According to analysts, the nominations went largely as expected. Heavy favorite The Artist, the silent film set in the 1920s, garnered an impressive 10 nominations, including best picture. What’s not so expected is The Artist not leading the pack in total nominations.

That prestigious honor went to Martin Scorsese’s Hugo, which collected a whopping 11 nominations. The film did well among audiences and critics alike, but nobody expected just how sumptuously the Academy would reward the film. As Roger Ebert put it in his editorial for The Chicago-Sun Times, “Scorsese’s triumph was not unexpected, but the scope of it was.”

Hugo marks Scorsese’s first attempt at a family film. A year ago the phrase “Martin Scorsese family film” was a definite oxymoron and welcomed with riotous laughter and vile retorts, but today that laughter has turned into applause and the retorts into genuine complements.

With Hugo, Scorsese has proven once again why he is considered one of the best in the business, an Auteur in the purest sense of the word. The Academy got it right with Hugo, a film that provided the most fun I’ve had at the movies in a long time and is quite possibly my favorite film of 2011.

Predictably, most of the surprise (and outrage) this year came from the coveted best picture category. The nominees in no particular order are as follows:  The Artist, Hugo, The Descendants, Moneyball, The Help, Midnight In Paris, The Tree of Life, War Horse and Extremely Loud and Incredibly Close, which is a sure-fire bet to take home the “Most Unnecessarily Long Film Title” award.  This selection would have been an outstanding one if it not for those last two blunders. It is the Academy’s honoring of these films which keep critics up at night and are a pestering thorn in the side of Oscar enthusiastseverywhere. What was the Academy thinking?

War Horse had the sentimentality slathered on so thick you’d need wiper blades to see past it. I had to keep reminding myself I wasn’t watching a Hallmark channel sappy movie marathon. Extremely Loud and Incredibly Close is even more of a gaffe. Granted I have not seen it, but you don’t need to take my word for it, just listen to the experts. In his review, critic Jackie Cooper showed his sheer distaste for the film by renaming it “Extremely long and Incredibly Bland,” and Detroit News critic Tom Long called it “the kind of movie you want to punch in the nose.” This is a film that couldn’t even climb above a measly 50 percent on film review site RottenTomatoes, a feat even Real Steel managed. Now that’s just sad.

The Academy did something else peculiar in the best picture category. They only picked nine. Why nine? You might as well pick one more and make it an even 10. I bet you’d even find one that’s a thousand times better than War Horse or Extremely Loud and Incredibly Close. 

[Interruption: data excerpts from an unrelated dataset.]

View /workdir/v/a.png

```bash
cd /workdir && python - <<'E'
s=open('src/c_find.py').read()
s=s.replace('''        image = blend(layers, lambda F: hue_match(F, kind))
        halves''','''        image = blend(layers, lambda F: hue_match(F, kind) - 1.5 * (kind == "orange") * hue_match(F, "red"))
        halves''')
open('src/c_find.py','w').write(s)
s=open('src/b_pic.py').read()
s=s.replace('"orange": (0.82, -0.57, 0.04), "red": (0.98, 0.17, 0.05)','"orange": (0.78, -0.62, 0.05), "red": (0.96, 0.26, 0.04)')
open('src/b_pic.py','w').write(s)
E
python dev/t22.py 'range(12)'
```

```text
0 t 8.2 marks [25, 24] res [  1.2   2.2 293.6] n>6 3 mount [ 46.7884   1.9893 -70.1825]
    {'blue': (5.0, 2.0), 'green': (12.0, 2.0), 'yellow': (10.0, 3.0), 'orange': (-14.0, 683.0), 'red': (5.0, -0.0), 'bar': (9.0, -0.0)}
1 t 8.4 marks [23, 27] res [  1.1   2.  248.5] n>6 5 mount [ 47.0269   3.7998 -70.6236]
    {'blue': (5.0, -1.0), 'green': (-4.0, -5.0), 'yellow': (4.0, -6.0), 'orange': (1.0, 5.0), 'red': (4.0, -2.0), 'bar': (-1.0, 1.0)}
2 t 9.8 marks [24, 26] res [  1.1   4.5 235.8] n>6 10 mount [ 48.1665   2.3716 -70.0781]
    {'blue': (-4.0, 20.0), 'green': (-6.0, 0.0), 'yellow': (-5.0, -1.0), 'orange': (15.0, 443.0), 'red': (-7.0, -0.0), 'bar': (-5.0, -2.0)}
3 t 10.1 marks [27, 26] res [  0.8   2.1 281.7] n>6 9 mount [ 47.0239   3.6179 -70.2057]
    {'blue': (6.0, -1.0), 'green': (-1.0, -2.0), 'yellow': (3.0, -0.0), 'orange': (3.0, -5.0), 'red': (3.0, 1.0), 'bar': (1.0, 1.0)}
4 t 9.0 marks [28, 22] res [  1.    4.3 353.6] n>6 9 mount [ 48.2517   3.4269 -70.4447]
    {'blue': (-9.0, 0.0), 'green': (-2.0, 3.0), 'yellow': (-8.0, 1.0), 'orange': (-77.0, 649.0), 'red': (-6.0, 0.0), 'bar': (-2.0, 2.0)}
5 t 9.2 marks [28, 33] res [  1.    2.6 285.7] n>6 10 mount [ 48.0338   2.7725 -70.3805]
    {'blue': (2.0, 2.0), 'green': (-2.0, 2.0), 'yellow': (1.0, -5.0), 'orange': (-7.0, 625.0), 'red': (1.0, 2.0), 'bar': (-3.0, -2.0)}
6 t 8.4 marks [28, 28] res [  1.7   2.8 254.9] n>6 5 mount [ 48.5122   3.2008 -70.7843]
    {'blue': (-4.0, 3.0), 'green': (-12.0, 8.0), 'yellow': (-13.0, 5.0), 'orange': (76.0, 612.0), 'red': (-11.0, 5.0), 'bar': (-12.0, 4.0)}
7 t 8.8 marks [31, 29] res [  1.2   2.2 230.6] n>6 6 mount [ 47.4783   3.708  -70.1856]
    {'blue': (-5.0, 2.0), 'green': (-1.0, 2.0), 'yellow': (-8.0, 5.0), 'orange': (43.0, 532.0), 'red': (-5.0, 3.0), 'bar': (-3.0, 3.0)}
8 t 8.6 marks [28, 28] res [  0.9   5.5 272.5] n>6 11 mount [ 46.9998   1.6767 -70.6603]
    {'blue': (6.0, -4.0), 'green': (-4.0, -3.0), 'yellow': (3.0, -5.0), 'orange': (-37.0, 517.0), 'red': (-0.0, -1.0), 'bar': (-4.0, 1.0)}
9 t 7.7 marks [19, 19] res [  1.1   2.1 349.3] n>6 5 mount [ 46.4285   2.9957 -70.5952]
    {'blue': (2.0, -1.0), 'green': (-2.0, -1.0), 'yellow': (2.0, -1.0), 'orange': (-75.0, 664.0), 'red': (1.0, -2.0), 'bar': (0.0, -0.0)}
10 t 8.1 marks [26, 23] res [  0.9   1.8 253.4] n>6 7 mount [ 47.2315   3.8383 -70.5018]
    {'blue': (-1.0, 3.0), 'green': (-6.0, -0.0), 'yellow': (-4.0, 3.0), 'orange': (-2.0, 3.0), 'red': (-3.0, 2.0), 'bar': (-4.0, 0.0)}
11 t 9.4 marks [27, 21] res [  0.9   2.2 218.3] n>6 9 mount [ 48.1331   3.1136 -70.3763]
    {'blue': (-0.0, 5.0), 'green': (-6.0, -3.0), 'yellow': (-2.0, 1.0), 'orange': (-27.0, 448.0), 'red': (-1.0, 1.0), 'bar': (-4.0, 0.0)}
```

They certainly can’t blame it on a slim selection. Last year, a copious 598 commercial films hit theaters.  With that kind of figure, it surely isn’t saying much for the quality of work coming out of Hollywood if the Academy could only come up with a meager nine films out of possible 598.

Through these 598 films, a common and reoccurring theme is established. Moviegoers have embraced films evoking a sense of long-forgotten nostalgia and have flocked to theaters to see films conjuring life from yester year. A few among them: The Artist and Hugo, which elicited a genuine nostalgia for the dawn of cinema. Midnight In Paris gave audiences a glimpse of Paris in the golden era, and J. Edgar transported viewers back to the days when John Dillinger ruled the crime syndicate and Charles Lindbergh ruled the skies.

A few surprises arouse from the best actor and supporting actor selections, as well. Demian Bichir, for one, received a best actor nomination for his work in A Better Life. This didn’t surprise Oscar watchers as much as it bewildered them. Has anybody actually seen A Better Life? I rest my case. Jonah Hill also caused a stir with his supporting actor nomination for Moneyball.

Jonah Hill is a great actor and seems like a great guy but calling his performance Oscar worthy is a bit much. He was, for the most part, just being himself, which can’t really be called acting—or at least not award-winning acting.

The nomination of Gary Oldman for his performance in the British spy thriller Tinker Tailor Soldier Spy caused a stir not among Oscar enthusiasts but with me. It is not the fact that he was nominated that irks me, but rather the untimely nature in which it occurred. A little backstory will help. Film aficionados will be the first to tell you just how downright important of a man Gary Oldman is to the world of cinema.

This is a guy who has been in the business for 30 years and counting, an acting veteran with versatility that is often mimicked, but never duplicated. He has played the likes of Sid Vicious, Lee Harvey Oswald, Ludwig Van Beethoven and even Dracula himself. Brad Pitt describes him as his acting “God” and Tinker Tailor Soldier Spy co-star Colin Firth described him as “a candidate for the title of ‘greatest living actor’.”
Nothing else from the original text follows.